La opinión pública internacional celebraba que México, al fin, se encaminaba hacia la modernidad económica plena.
La inseguridad y el combate a la delincuencia ya no era la narrativa del gobierno ni de buena parte de la opinión pública.
Ese día, los medios reportaron un enfrentamiento en Iguala entre policías municipales y un grupo de jóvenes. Se reportaba un muerto, algunos heridos y varios desaparecidos.
Parecía una nota más del México rojo y no lo que realmente fue: el destape del México negro, el de la caja de Pandora que contenía casi 100 mil ejecutados, 22 mil desparecidos, 300 mil desplazados por la violencia y toda la cauda de corrupción, impunidad e indolencia que la había alimentado durante casi una década.

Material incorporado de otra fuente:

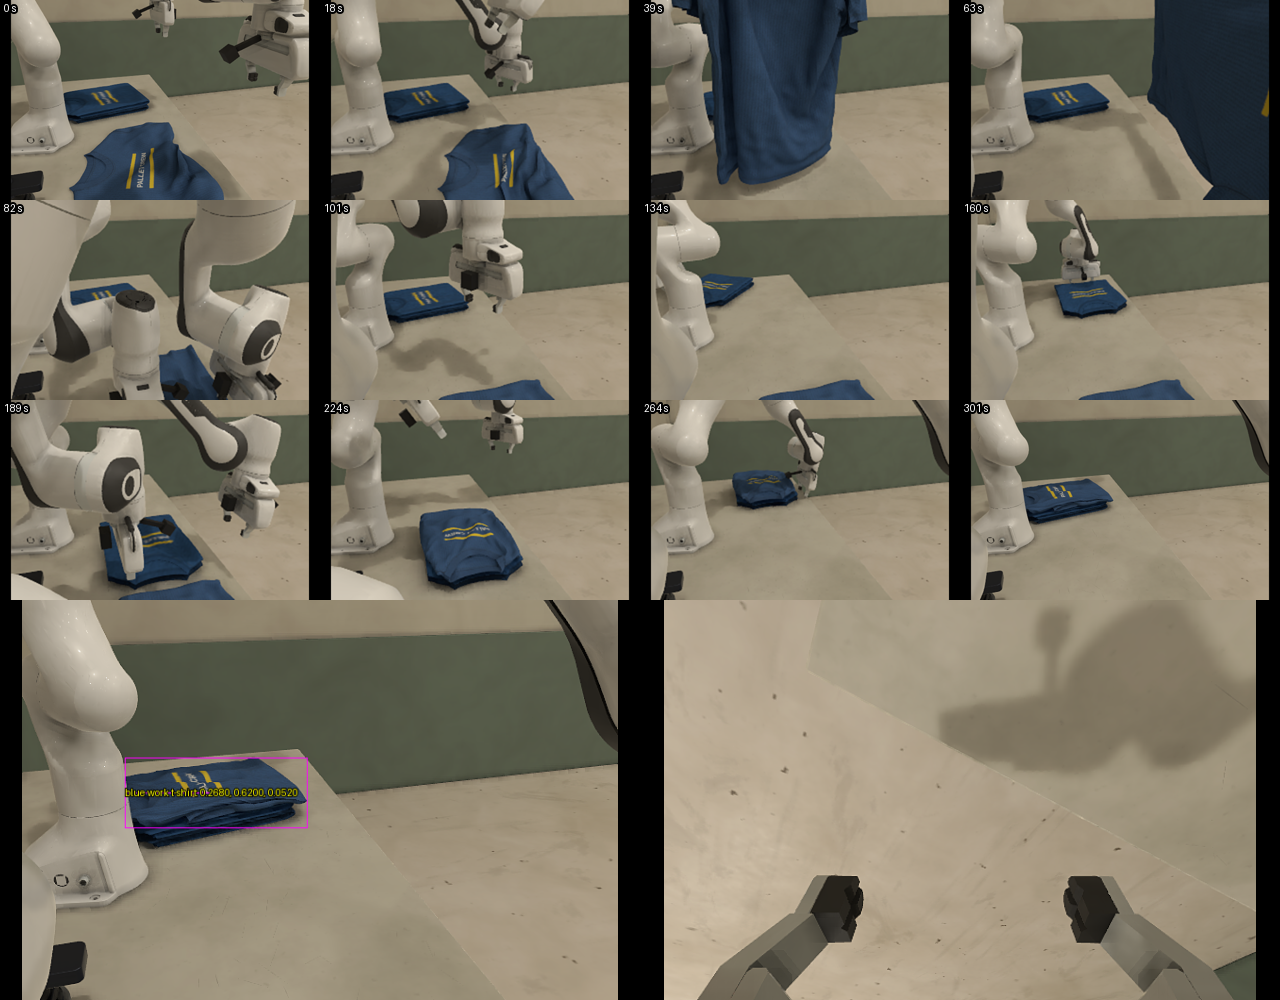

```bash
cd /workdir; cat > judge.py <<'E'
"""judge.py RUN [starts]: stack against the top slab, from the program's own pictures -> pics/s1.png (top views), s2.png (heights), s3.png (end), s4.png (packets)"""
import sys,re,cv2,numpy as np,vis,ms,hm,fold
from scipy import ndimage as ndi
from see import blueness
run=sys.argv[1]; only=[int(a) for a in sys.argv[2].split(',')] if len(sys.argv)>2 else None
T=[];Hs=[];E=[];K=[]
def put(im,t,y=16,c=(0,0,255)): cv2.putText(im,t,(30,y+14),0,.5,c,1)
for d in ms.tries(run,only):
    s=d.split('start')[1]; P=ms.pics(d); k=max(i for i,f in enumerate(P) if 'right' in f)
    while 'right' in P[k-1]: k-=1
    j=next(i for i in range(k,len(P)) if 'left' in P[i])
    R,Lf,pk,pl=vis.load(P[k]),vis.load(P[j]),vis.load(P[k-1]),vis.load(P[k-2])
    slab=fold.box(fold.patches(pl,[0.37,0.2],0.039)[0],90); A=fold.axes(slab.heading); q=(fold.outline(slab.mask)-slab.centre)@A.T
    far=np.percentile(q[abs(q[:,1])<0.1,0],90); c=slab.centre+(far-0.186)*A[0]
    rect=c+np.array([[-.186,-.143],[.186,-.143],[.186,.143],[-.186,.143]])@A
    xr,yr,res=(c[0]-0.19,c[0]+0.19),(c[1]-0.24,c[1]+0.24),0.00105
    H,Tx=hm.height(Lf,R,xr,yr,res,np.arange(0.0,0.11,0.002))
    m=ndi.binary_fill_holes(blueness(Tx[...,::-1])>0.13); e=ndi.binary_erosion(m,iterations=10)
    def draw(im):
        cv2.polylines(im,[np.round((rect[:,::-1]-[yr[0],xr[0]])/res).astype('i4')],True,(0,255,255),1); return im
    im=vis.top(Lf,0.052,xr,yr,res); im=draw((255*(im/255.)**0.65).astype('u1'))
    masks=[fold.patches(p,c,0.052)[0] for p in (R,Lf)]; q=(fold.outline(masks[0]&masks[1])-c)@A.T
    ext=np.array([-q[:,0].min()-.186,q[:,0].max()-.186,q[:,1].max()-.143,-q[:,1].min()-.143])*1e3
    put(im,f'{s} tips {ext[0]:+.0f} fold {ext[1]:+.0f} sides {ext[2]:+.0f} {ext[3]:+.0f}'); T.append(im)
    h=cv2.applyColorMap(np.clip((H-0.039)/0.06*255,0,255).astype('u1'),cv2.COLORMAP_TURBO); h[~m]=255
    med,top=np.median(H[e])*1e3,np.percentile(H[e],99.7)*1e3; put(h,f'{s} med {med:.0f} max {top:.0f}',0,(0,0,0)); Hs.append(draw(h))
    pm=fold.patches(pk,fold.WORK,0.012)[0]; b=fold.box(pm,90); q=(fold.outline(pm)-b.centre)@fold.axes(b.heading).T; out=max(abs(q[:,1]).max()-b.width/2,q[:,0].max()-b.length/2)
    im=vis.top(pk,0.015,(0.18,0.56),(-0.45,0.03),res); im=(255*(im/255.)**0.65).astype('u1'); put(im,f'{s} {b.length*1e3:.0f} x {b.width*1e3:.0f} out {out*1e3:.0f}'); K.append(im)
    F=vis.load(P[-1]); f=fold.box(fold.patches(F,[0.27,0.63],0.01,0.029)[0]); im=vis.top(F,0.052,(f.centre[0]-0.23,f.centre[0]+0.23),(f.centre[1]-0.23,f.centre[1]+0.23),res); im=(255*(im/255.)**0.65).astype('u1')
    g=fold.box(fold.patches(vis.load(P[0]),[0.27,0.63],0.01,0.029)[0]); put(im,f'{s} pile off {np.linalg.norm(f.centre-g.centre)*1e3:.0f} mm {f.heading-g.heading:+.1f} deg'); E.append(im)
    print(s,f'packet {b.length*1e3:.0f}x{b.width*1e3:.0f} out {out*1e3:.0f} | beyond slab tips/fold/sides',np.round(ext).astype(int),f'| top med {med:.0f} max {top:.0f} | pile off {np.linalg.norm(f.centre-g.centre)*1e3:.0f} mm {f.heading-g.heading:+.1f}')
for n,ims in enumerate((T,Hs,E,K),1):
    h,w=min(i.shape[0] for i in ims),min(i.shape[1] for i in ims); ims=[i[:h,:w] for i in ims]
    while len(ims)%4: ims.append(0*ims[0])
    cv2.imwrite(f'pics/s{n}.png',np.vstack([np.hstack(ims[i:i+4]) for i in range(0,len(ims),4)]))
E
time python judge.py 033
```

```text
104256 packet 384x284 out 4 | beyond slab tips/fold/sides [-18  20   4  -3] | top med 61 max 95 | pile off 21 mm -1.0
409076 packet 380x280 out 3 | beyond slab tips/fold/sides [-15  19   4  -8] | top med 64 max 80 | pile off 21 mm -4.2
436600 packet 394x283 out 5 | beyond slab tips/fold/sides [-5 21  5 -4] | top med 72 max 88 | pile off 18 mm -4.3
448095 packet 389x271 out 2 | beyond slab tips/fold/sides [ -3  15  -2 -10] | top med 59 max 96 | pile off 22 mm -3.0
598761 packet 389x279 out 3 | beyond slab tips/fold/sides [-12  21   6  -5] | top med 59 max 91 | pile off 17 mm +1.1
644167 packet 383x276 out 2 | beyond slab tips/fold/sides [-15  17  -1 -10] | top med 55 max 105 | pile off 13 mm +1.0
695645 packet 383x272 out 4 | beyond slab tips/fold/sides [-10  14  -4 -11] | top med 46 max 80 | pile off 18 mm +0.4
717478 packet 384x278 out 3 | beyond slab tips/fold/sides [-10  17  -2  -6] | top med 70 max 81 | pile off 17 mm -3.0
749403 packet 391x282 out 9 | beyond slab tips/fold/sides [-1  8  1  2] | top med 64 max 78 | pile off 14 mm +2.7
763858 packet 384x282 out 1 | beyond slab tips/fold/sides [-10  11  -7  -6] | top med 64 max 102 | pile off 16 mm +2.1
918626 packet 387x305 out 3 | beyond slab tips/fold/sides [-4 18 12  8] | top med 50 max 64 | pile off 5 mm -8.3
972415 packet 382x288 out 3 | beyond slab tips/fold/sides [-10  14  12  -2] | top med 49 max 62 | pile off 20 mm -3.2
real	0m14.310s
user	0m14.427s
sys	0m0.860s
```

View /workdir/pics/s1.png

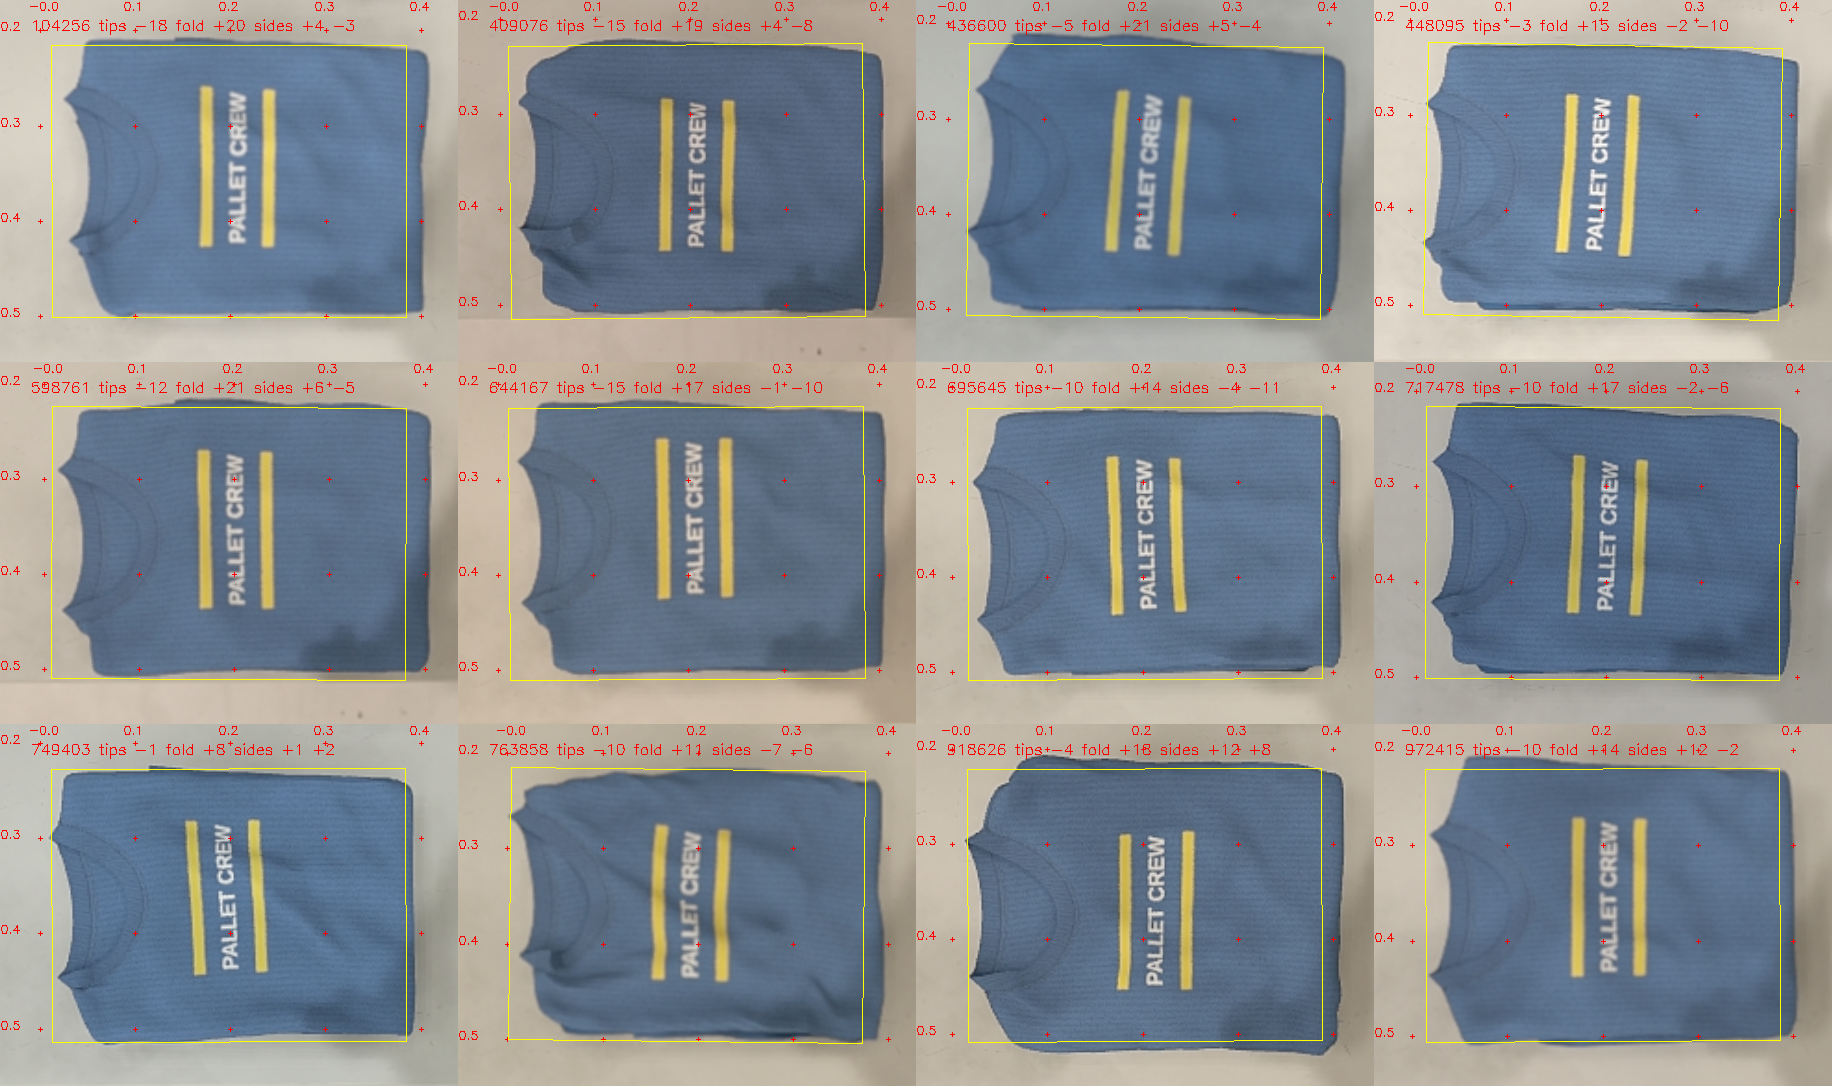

Ayotzinapa puso sobre la mesa los temas centrales que una verdadera agenda de reformas estructurales debería abarcar: la corrupción, la impunidad, la seguridad ciudadana, la procuración de justicia y la crisis de derechos humanos que impiden al país despegar, crecer y ser plenamente democrático.
“Fue el Estado”. Así reza la lápida que se puso en el Zócalo, en el basurero de Cocula, en los movimientos de protesta y en las conciencias de muchas mexicanas y mexicanos.
Para algunos es una expresión injusta y falsa. Para otros, la mayoría, es una conclusión verídica.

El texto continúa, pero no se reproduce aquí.